À l'opposé, dans une perspective ne tenant pas compte de ces éléments dialogiques du témoignage,
considérer cet enregistrement vidéo comme un document aurait mené à se concentrer sur des questions comme
celles-ci : comment cet homme en était-il venu à témoigner? dans quelles conditions ce témoignage avait-il été
enregistré? quelle avait été la préparation faite avant l'enregistrement? quel était l'ensemble des questions qui lui
avaient été posées? par qui avaient-elles été posées? comment avaient-elles été élaborées? cet enregistrement
était-il intégral? avait-il été retravaillé? et dans ce dernier cas, qu'est-ce qui avait été coupé et laissé de côté? Ce
sont en effet les réponses à des questions telles que celles-ci qui permettent de connaître les éléments
documentaires d'un enregistrement vidéo et de déterminer ses caractéristiques de pièce d'archives. Ces
questions auraient pu être posées, elles ne sont pas sans intérêt bien sûr, mais cela n'avait pas été fait et rien
n'indiquait que ce serait une fois entrepris. En outre, les éléments permettant de trouver des réponses à ces
question ne figuraient pas dans ces archives. Le faire aurait supposé au préalable de s'interroger sur la nature de
cet enregistrement et, comme je l'ai dit, il n'y avait nulle trace d'une telle interrogation, celle-ci semblait
absente, peut-être pour la simple raison que ces enregistrements avaient été en fait assimilés à des documents et
rangés dans la catégorie des «documents vidéo».
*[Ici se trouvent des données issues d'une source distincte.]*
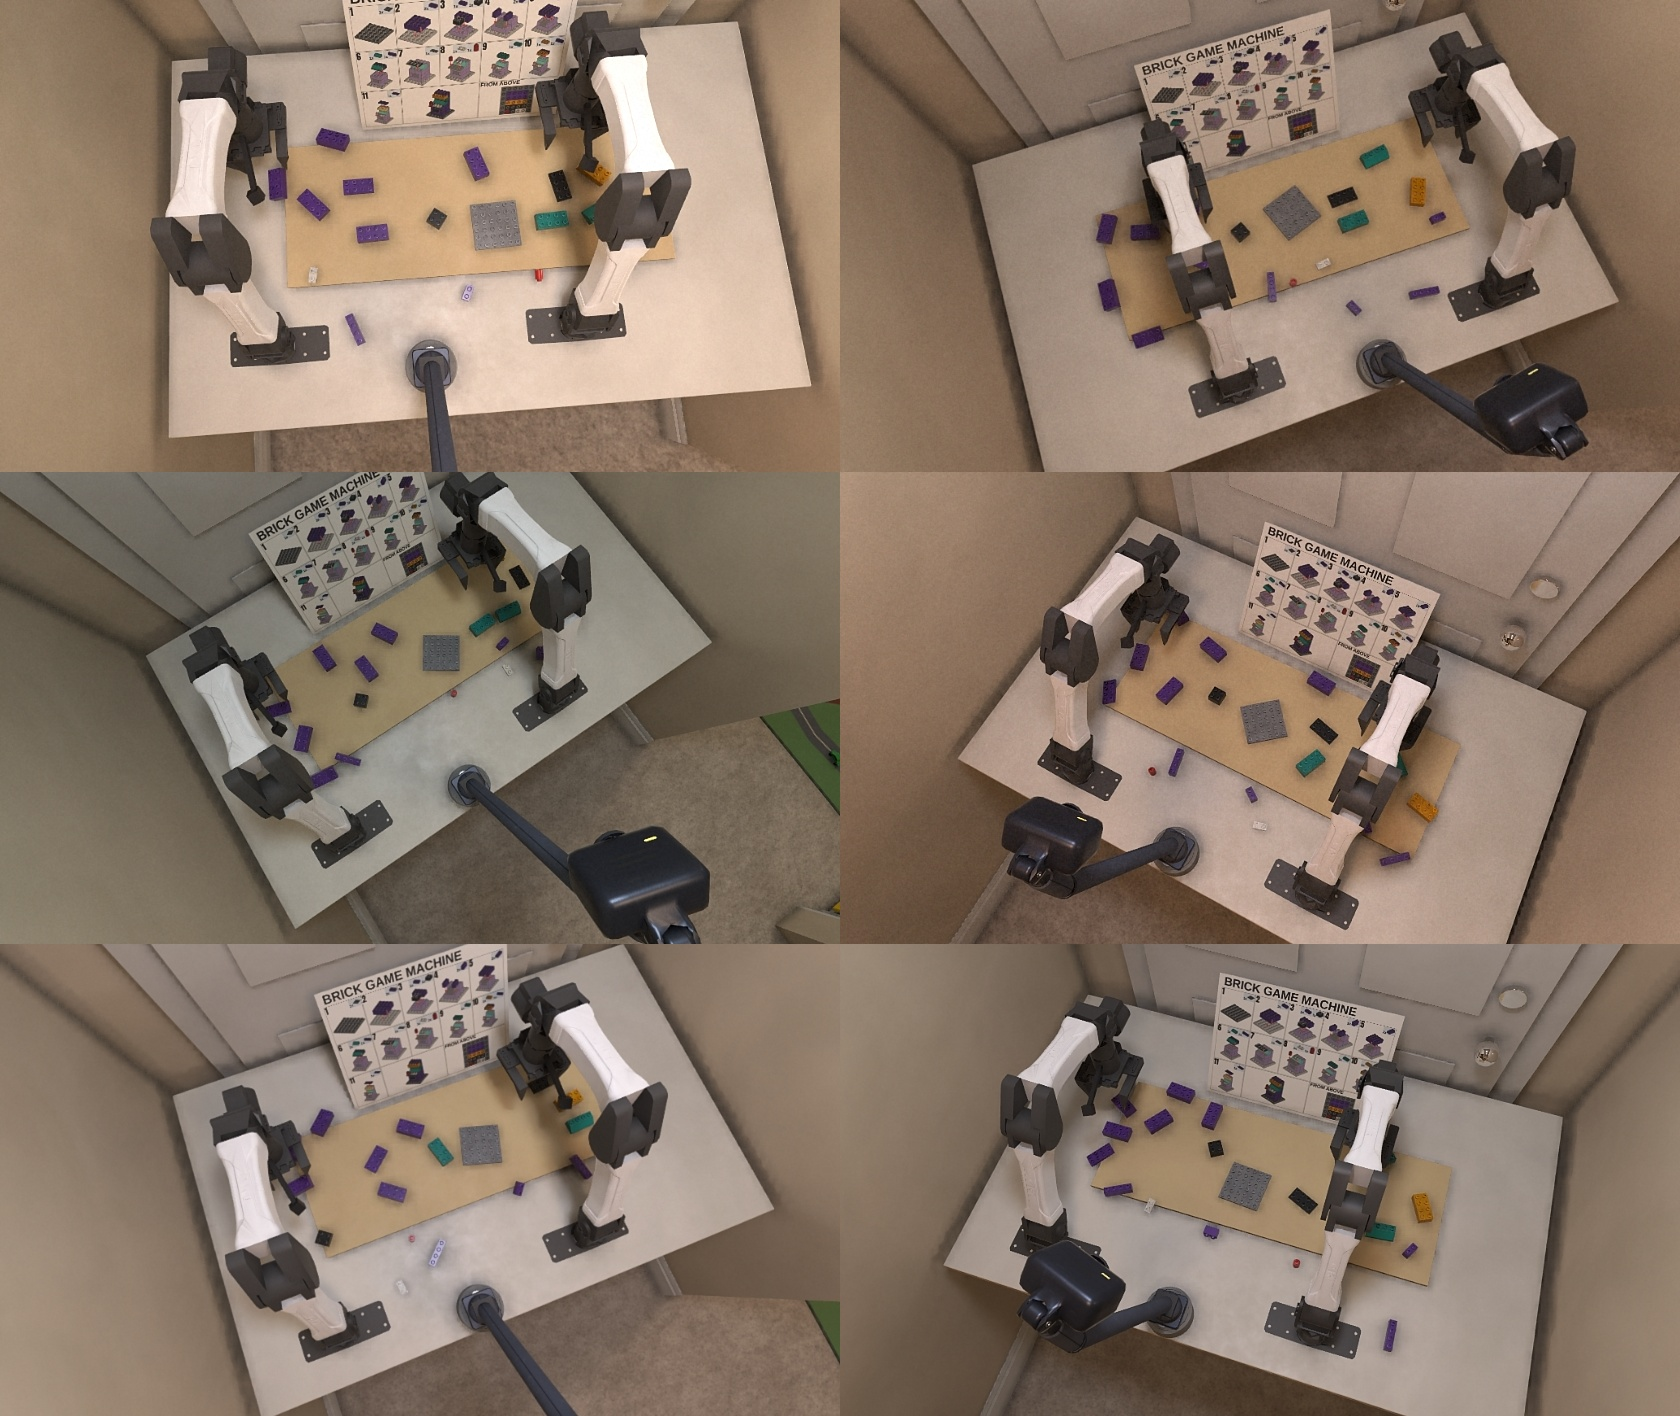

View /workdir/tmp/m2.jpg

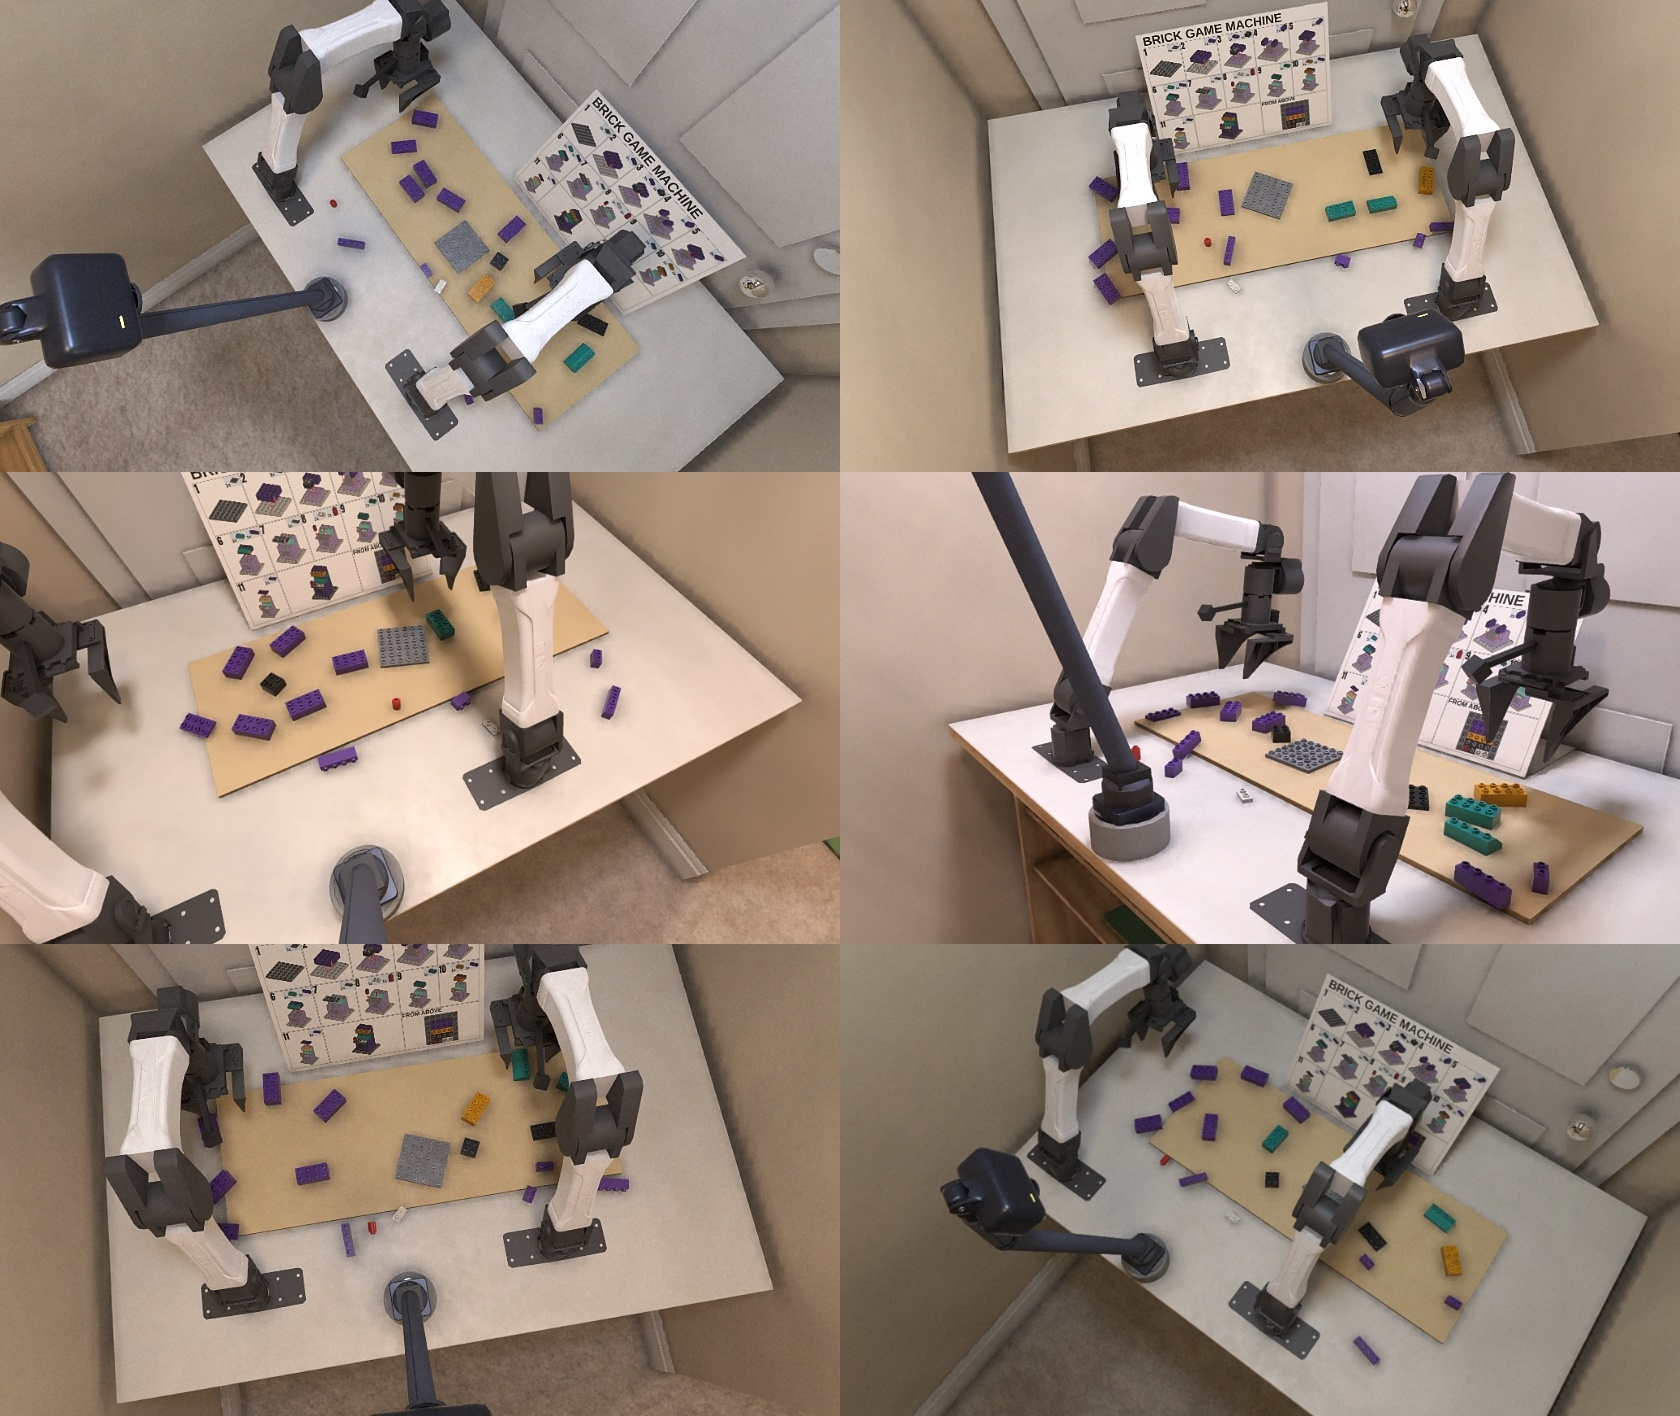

Toutefois, il est possible de faire de ces enregistrements une source de renseignements pour les personnes
conduisant des recherches sur les événements de la Shoah. Christopher Browning s'intéresse par exemple aux
souvenirs des témoins de l'Holocauste, parce que ces souvenirs, soigneusement analysés et comparés avec
d'autres sources, permettent d'établir une chronologie ou d'obtenir des renseignements impossibles à obtenir
autrement
. En ce qui me concernait, menant une recherche sur la conduite des gens face aux persécutions des
Juifs par les Nazis et leurs associés, cela aurait été une impasse que de rechercher le contenu de vérité des
souvenirs évoqués dans ces témoignages, ou de les prendre comme une matière première
il fallait extraire de l'information; il convenait de les écouter et d'apprendre à entendre les paroles de ces
témoins.
Au fond, relativement à cette expérience personnelle, j'aurais souhaité, et ce souhait ne comprend aucune
nuance de reproche à l'égard des archivistes et des archives que j'ai visités, que les archives, dans le cas de cet
enregistrement vidéo, soit un lieu non seulement voué à la conservation de tels enregistrements mais également
un lieu de réflexion et de clarification sur ce genre d'enregistrements et leur signification humaine.
La perspective du sens
C'est ailleurs que j'ai trouvé celle réflexion et cette clarification, élaborées et stimulantes, et je me contenterai
d'évoquer ici quelques auteurs dont les propos me paraissent particulièrement intéressants pour éclairer les
difficultés qu'il y a à assimiler des témoignages comme ceux dont je parle à des documents et à les étudier
comme tels.
En évoquant le titre originel
de l'ouvrage de Ruth Klüger racontant sa jeunesse à Vienne, son séjour dans les
camps nazis et sa vie, après la guerre, aux États-Unis, qui est, Refus de témoigner, on se trouve en plein dans le
sujet de la signification humaine d'un témoignage sur l'Holocauste. Car Ruth Klüger est aussi surprenante que
pertinente lorsqu'elle donne ce titre à son livre et, comme sous-titre, Une jeunesse, annonçant de cette façon un
refus de témoigner suivi néanmoins immédiatement par l'indication qu'il s'agit d'un témoignage. Cette
contradiction apparente se révèle très judicieuse pour saisir la nature des témoignages dont il est question ici,
dans la mesure où ceux-ci ne sont pas ce que l'on pourrait croire qu'ils sont. C'est pourquoi le vrai témoignage
ne peut apparaître qu'après le refus de témoigner, qui est simplement le refus, ou l'impossibilité, de présenter
une histoire correspondant aux idées toutes faites que l'on peut avoir des témoignages sur l'Holocauste; il est
refus, ou impossibilité de donner un récit tel qu'on l'attendrait et, peut-être, tel qu'on le souhaiterait. Il y a par
conséquent bien des chances pour qu'un véritable témoignage étonne, dérange, interroge, amène à réfléchir la
personne prête à l'entendre, mais contrarie profondément celle qui ne l'est pas.
6
Christopher R. Browning, Collected Memories : Holocaust History and Postwar Testimony, The University of Wisconsin
Press, Madison, 2003.
7
Expression que l'on trouve, à ce sujet, dans la traduction française du livre de Ruth Klüger, Refus de témoigner, éditions
Viviane Hamy «Bis», Paris, 2003, page 327.
8
Voir à ce sujet l'article de Christine Rousseau « L'indocilité de Ruth Klüger » paru dans le journal Le Monde du 18 avril
2003.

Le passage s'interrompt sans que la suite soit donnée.